I’m a big board game fan, and my favorite these days is Imperial. Imperial looks superficially like the classic strategy-intense war game Diplomacy, but with a crucial difference: instead of playing a nation trying to win WWI, you play a banker trying to make money from that situation. If a nation you control (by having loaned it the most) is threatened by another nation, you might indeed fight a war, but you might instead just buy control of that nation. This is a great way to mute conflicts in a modern economy: have conflicting groups buy shares in each other.
For projects to create new creatures, such as ems or AIs, there are two distinct friendliness issues:
Project Friendliness Will the race make winners and losers, and how will winners treat losers? While any race might be treated as part of a total war on several sides, usually the inequality created by the race is moderate and tolerable. For larger inequalities, projects can explicitly join together, agree to cooperate in weaker ways such as by sharing information, or they can buy shares in each other. Naturally arising info leaks and shared standards may also reduce inequality even without intentional cooperation. The main reason for failure here would seem to be the sorts of distrust that plague all human cooperation.
Product Friendliness Will the creatures cooperate with or rebel against their creators? Folks running a project have reasonably strong incentives to avoid this problem. Of course for the case of extremely destructive creatures the project might internalize more of the gains from cooperative creatures than they do the losses from rebellious creatures. So there might be some grounds for wider regulation. But the main reason for failure here would seem to be poor judgment, thinking you had your creatures more surely under control than in fact you did.

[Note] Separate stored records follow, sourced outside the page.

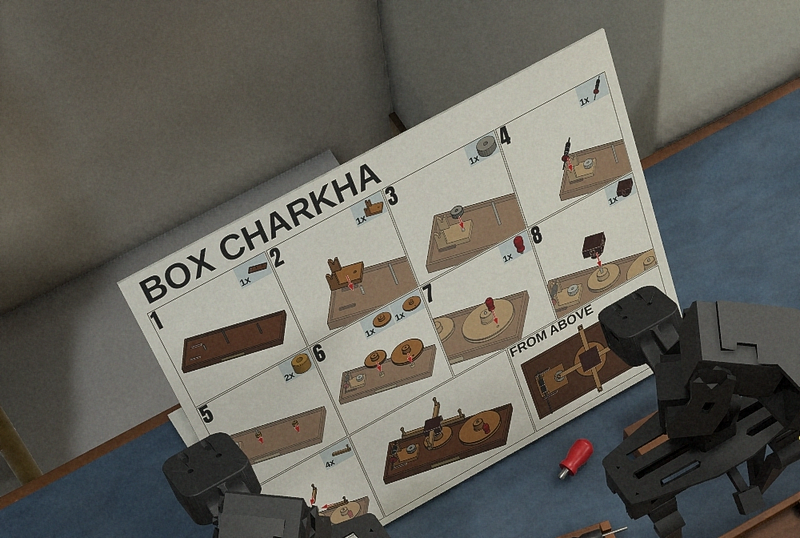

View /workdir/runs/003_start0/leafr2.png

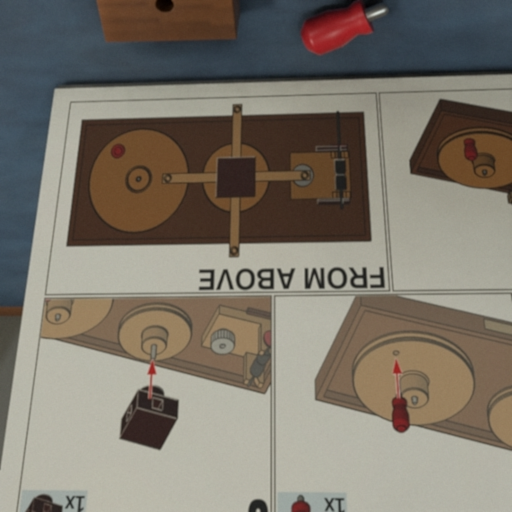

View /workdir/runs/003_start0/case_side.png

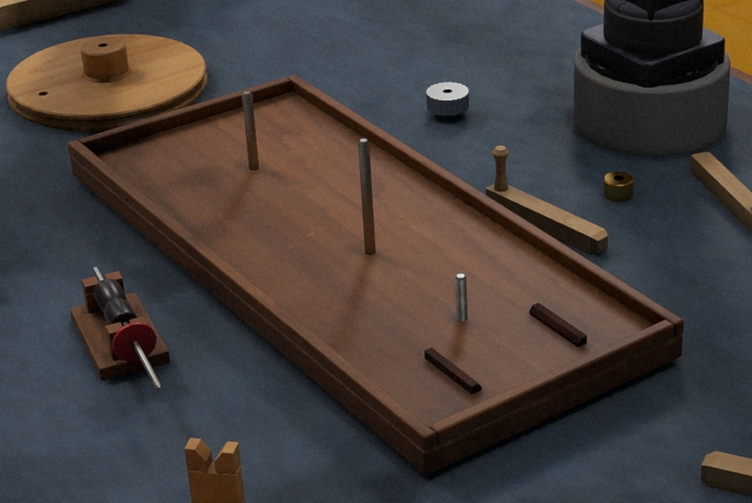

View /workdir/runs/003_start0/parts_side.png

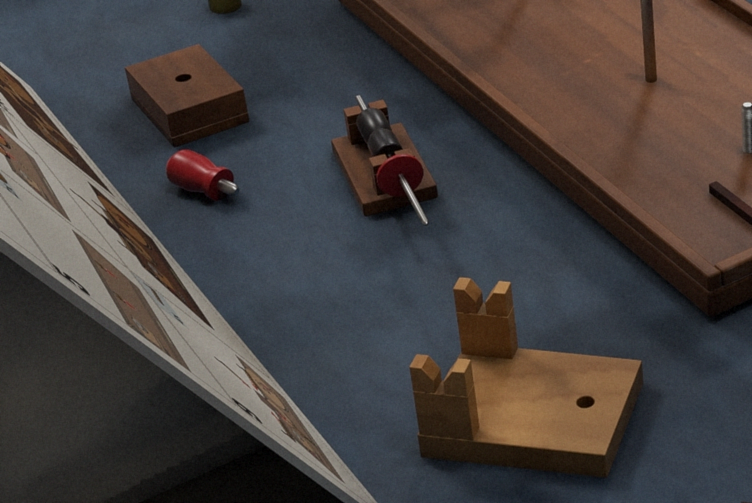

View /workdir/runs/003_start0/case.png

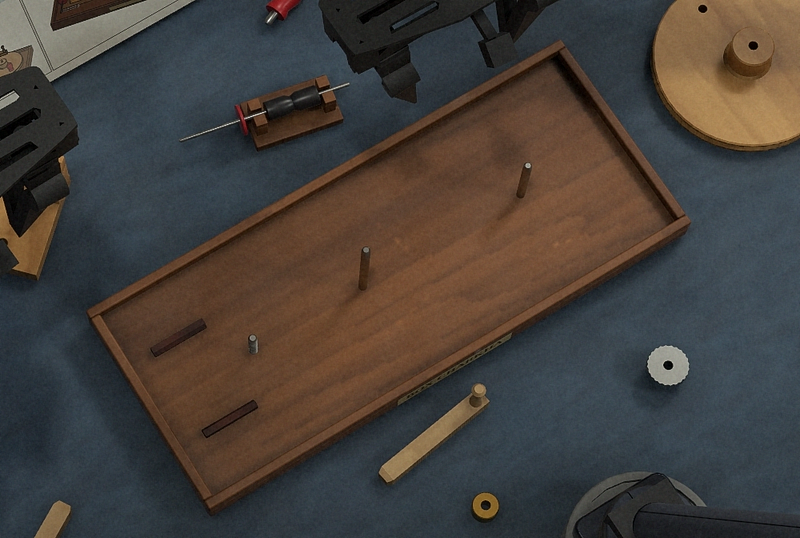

It hasn’t been that clear to me which of these is the main concern re "friendly AI."
Added: Since Eliezer says product friendliness is his main concern, let me note that the main problem there is the tails of the distribution of bias among project leaders. If all projects agreed the problem was very serious they would take near appropriate caution to isolate their creatures, test creature values, and slow creature development enough to track progress sufficiently. Designing and advertising a solution is one approach to reducing this bias, but it need not need the best approach; perhaps institutions like prediction markets that aggregate info and congeal a believable consensus would be more effective.